Zu wenig Angestellte im Mehrzweckgebäude
Waldstatt. Wegen Bauarbeiten am Mehrzweckgebäude kam es für die Hauswartung zu einer enorme Überbelastung.
Seit längerer Zeit ist bekannt, dass der Unterhalt, die Hauswartung und der Betrieb von Mehrzweckgebäude, Sportanlage, Schwimmbad, Werkhof (ehemals Haus Schiele) und weiterer Gebäude der Gemeinde nicht mit dem vorhandenen Stellenumfang bewältigt werden kann. Deshalb wurde nach Abschluss der Bauarbeiten am Mehrzweckgebäude eine unabhängige Arbeitsplatzberechnung, durch eine Fachfirma, in Auftrag gegeben. Bis anhin standen dem Betriebsleiter Sepp Brunner und seiner Frau Rösli Brunner, als Festangestellte, nebst den bewährten Aushilfen im Schwimmbad jeweils temporäre Hilfskräfte für die übrigen Arbeiten zur Verfügung. Die Lösung der Unterstützung in der Hauswartung hat sich, im Gegensatz zum Schwimmbad, als ungeeignet erwiesen.
Der Gemeinderat hat deshalb beschlossen die bis anhin temporären Lösungen, in eine feste Anstellung, entsprechend des ausgewiesenen Bedarfs, umzuwandeln. In der Zwischenzeit wurde die 50 bis 70 Prozent-Stelle ausgeschrieben. Parallel dazu soll auch eine generelle Neustrukturierung der Betreuung aller gemeindeeigenen Gebäude geprüft werden, damit für die Zukunft die Stellvertretung verbindlich geregelt ist.
Befristete Anstellung
Die enorme Belastung durch die Bauarbeiten am Mehrzweckgebäude haben dazu geführt, dass bei Sepp und Rösli Brunner im Jahre 2007 ein unverhältnismässiger Überzeitsaldo entstanden ist. Der Gemeinderat hat deshalb in Absprache mit den Betroffenen vereinbart, dass ein Teil der Überzeit ausbezahlt und der Rest kompensiert wird.

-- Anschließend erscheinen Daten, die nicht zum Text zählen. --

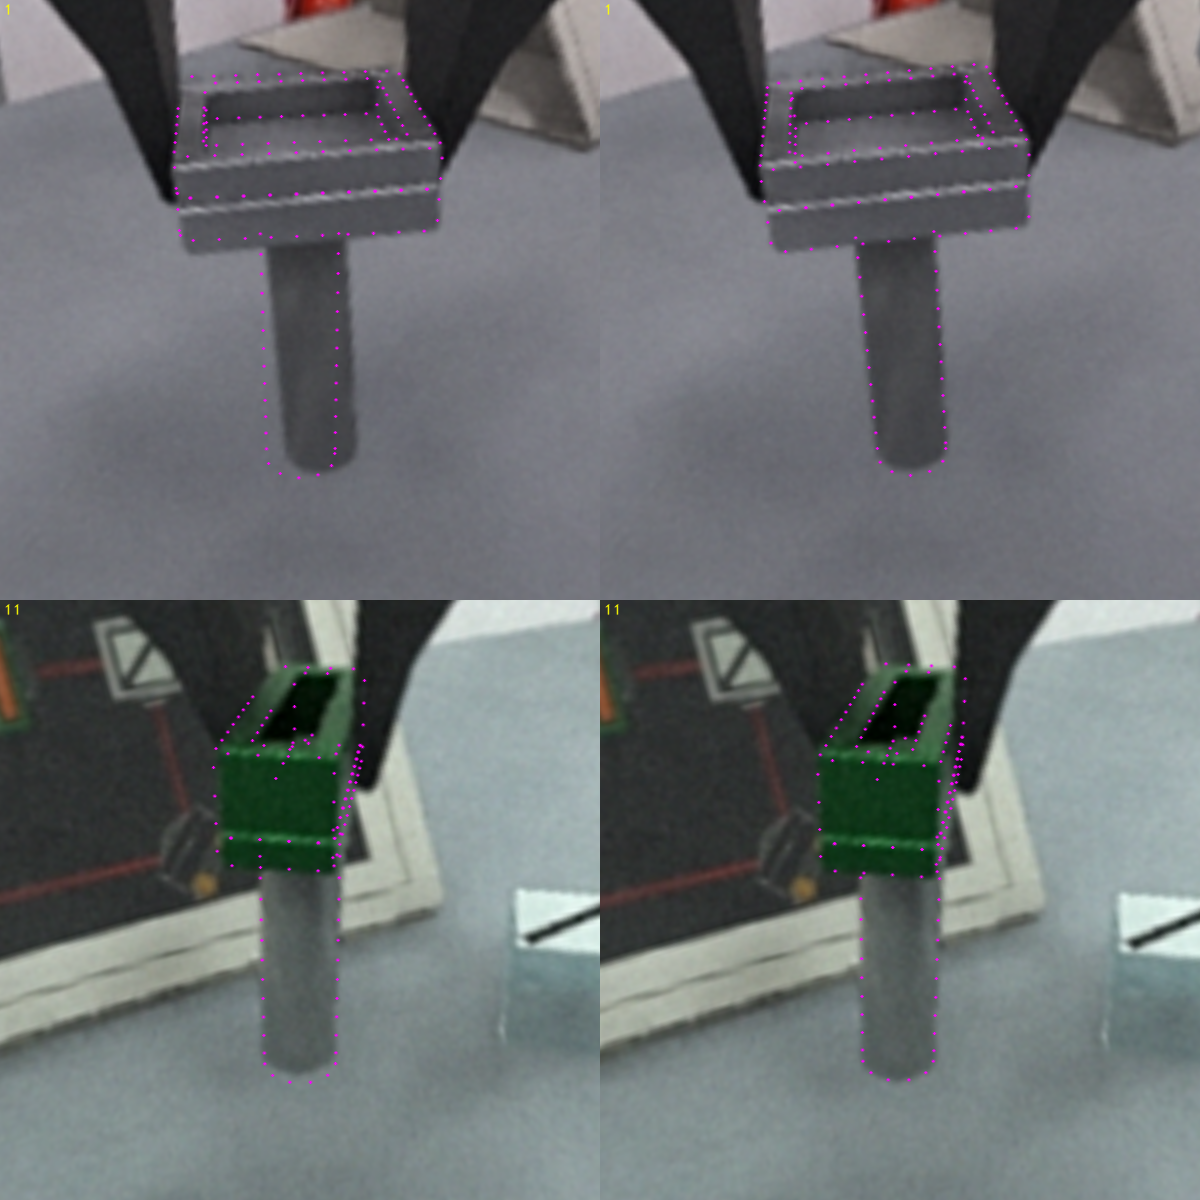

Die Kompensation, stellt aus Sicht des Gemeinderates, im Hinblick auf die Gesundheit der Arbeitnehmenden, eine nicht zu unterschätzende Massnahme dar. Deshalb wurden die Verantwortlichen beauftragt nach einer entsprechenden Lösung Ausschau zu halten. Der Rat freut sich, dass per 22. Januar 2008 Herr Kurt Jakob Eckstein, wohnhaft in Trogen für die Zeit von drei Monaten, mit einer Option auf einen zusätzlichen Monat, angestellt werden konnte. Eckstein ist ein erfahrener Hauswart und soll nach einer kurzen Einarbeitungsphase die Stellvertretung des Betriebsleiters übernehmen und so den erforderlichen Abbau der Überzeit ermöglichen. Der Gemeinderat wünscht Herr Eckstein einen guten Start und viel Freude bei dieser spannenden Aufgabe.